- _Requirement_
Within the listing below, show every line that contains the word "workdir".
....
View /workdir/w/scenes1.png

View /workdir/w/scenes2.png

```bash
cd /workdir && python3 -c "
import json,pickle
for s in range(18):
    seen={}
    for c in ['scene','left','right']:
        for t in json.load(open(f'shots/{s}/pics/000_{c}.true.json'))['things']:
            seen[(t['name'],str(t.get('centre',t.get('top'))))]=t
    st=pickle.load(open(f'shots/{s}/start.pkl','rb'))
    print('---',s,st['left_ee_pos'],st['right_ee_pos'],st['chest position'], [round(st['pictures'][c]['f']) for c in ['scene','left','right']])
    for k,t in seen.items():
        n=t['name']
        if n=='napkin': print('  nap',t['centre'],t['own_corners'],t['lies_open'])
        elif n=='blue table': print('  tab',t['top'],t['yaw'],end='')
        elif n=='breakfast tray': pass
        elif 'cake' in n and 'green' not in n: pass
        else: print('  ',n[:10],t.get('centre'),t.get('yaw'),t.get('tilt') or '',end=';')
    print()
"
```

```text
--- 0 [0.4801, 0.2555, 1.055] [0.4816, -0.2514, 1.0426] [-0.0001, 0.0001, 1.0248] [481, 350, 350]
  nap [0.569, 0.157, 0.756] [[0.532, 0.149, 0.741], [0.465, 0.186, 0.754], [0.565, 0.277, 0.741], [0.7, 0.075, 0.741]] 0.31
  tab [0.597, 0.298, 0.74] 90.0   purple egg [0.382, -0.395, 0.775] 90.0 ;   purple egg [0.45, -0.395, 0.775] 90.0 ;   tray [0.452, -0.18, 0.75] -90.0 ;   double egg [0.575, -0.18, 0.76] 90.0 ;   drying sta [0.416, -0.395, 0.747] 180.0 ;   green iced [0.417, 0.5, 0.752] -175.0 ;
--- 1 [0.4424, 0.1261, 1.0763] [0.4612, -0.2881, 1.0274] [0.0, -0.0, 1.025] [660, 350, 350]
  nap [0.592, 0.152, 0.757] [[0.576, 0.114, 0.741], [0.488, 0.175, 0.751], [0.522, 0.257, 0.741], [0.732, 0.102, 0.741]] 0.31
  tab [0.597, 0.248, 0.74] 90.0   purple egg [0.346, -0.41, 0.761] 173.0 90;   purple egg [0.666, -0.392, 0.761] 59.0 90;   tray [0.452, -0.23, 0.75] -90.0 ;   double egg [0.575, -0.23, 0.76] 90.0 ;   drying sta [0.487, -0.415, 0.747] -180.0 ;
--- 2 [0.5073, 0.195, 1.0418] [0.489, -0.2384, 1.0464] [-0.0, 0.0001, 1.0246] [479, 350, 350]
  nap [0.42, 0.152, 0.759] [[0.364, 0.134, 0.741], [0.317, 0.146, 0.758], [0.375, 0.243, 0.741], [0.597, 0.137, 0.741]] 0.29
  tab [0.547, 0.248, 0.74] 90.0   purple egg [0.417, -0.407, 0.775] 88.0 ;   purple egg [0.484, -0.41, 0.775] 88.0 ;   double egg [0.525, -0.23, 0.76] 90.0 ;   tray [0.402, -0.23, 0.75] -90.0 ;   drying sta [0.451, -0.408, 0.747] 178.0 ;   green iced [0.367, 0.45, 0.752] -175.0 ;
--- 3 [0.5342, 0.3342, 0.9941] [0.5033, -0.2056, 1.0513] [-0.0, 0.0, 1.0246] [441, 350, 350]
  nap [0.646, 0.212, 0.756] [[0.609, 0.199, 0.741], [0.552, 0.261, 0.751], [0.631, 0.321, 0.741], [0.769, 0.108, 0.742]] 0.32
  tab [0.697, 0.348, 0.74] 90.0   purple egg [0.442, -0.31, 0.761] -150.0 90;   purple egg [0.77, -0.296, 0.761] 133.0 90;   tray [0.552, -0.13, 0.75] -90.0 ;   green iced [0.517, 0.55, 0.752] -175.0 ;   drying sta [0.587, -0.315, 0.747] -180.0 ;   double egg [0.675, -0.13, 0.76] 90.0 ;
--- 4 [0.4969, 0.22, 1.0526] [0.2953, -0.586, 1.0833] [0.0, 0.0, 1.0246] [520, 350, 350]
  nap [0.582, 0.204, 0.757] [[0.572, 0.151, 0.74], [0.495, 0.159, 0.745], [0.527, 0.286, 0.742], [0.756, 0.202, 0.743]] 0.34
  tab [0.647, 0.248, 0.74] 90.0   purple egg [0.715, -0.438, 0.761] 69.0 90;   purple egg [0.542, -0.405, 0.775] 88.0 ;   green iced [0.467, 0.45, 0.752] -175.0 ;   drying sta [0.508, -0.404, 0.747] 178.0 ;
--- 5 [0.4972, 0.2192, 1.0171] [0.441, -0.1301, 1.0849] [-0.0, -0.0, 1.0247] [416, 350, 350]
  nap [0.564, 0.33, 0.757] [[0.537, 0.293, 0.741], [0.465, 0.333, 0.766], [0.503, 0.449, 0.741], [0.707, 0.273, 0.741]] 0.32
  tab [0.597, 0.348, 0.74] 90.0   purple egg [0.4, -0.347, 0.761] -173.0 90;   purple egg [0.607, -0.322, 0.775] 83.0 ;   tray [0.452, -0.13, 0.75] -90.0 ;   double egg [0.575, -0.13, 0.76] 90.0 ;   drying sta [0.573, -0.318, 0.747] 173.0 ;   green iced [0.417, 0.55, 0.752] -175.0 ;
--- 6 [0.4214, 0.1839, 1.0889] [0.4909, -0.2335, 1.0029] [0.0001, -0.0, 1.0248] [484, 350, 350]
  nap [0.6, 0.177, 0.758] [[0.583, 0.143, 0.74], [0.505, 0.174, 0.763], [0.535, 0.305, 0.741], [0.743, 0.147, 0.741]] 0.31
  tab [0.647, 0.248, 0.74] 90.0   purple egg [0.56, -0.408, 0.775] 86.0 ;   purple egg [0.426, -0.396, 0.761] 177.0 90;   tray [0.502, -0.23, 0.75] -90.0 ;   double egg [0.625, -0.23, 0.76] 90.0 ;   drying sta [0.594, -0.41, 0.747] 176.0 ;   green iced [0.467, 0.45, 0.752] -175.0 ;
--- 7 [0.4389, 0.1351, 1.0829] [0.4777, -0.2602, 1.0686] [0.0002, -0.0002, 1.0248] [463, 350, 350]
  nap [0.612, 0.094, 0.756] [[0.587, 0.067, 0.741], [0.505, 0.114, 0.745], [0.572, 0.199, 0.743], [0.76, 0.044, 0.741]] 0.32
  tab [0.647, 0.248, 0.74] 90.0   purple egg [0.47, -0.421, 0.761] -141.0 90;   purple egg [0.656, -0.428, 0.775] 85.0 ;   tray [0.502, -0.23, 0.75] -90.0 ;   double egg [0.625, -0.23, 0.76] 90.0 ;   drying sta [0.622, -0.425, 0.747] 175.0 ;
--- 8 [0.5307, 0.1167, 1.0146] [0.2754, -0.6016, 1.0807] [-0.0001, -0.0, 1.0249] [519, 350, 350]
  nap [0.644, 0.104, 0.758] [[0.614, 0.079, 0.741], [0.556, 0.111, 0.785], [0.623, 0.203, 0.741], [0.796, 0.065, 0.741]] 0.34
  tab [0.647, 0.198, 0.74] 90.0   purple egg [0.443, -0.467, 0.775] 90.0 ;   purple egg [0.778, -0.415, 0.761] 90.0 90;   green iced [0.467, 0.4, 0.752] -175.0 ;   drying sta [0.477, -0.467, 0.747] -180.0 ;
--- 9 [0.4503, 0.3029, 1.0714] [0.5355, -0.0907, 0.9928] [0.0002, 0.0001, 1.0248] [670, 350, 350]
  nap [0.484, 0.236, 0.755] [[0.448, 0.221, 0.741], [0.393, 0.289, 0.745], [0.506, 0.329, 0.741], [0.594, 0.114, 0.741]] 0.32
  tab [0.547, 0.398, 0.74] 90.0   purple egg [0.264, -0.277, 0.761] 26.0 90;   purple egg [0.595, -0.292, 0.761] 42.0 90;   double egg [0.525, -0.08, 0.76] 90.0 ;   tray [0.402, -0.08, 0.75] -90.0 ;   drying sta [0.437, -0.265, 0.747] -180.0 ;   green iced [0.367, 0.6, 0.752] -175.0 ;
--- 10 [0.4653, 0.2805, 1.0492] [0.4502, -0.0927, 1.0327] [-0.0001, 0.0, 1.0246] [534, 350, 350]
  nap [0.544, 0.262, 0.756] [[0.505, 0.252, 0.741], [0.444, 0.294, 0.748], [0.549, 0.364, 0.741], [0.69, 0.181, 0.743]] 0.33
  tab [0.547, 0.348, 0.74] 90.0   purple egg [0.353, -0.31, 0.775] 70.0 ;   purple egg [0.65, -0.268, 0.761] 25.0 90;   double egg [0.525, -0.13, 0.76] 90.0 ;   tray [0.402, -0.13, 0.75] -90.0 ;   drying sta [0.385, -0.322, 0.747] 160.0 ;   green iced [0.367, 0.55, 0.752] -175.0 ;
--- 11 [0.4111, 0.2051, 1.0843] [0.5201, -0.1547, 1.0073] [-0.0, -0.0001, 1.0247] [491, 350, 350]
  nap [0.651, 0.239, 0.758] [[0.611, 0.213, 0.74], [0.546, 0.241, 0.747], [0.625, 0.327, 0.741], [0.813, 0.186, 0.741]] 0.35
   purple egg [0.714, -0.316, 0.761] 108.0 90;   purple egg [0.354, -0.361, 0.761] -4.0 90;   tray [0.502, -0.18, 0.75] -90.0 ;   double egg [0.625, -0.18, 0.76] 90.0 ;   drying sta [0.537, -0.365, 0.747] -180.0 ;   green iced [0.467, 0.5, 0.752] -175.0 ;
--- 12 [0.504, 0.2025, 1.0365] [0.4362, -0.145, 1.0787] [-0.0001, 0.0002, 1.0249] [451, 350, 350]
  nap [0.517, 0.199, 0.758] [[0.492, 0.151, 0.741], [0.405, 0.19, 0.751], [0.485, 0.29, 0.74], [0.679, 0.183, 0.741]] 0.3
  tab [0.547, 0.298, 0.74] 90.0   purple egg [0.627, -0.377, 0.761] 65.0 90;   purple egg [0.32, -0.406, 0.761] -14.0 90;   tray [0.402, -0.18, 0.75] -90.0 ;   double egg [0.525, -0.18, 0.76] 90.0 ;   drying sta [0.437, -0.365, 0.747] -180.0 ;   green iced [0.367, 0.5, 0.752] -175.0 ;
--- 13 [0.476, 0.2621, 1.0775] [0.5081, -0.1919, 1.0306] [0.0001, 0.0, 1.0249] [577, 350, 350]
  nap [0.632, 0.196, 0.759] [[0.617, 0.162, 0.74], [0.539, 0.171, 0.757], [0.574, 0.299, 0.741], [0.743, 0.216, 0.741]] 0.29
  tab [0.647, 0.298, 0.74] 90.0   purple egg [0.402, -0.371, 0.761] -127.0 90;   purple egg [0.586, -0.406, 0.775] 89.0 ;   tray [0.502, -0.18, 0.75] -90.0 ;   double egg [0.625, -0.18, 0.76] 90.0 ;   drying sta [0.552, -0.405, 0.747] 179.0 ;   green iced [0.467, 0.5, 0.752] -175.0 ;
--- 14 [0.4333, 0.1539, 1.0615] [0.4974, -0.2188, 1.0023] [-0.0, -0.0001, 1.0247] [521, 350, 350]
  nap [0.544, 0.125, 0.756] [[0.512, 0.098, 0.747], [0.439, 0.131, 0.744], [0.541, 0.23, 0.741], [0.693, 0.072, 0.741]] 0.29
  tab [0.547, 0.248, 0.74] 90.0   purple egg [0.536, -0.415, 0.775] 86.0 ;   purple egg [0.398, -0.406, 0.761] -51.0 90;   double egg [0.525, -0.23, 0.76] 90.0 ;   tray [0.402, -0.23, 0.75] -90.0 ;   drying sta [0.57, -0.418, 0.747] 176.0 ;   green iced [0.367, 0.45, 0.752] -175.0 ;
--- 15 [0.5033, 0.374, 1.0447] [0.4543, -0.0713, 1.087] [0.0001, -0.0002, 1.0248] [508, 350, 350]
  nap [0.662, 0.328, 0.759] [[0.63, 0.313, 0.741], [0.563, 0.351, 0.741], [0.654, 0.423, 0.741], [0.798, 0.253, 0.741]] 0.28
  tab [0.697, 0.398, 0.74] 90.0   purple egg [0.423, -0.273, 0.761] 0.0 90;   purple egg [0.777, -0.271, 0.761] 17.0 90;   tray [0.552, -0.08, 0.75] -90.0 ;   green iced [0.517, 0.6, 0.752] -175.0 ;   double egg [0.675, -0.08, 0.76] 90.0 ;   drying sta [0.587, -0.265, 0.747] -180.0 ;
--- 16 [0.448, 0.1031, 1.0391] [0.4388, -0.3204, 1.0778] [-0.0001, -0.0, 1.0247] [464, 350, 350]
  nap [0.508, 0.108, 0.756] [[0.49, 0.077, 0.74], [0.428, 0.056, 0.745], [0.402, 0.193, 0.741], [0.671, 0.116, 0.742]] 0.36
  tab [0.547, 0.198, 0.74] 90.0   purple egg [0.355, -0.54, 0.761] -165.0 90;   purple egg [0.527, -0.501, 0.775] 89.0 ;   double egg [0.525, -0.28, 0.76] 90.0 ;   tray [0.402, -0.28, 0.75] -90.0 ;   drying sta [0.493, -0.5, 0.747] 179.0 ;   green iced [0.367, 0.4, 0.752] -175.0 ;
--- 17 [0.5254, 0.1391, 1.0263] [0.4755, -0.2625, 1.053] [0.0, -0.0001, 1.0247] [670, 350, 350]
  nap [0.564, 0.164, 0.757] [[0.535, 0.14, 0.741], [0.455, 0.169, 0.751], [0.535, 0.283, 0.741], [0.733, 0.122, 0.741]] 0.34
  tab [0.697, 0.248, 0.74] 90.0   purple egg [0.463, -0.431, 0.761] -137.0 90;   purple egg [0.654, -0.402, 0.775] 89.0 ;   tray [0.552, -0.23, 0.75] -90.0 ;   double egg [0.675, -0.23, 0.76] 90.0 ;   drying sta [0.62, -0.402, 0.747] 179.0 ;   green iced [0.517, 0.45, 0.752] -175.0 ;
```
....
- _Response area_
View /workdir/w/scenes1.png
View /workdir/w/scenes2.png
cd /workdir && python3 -c "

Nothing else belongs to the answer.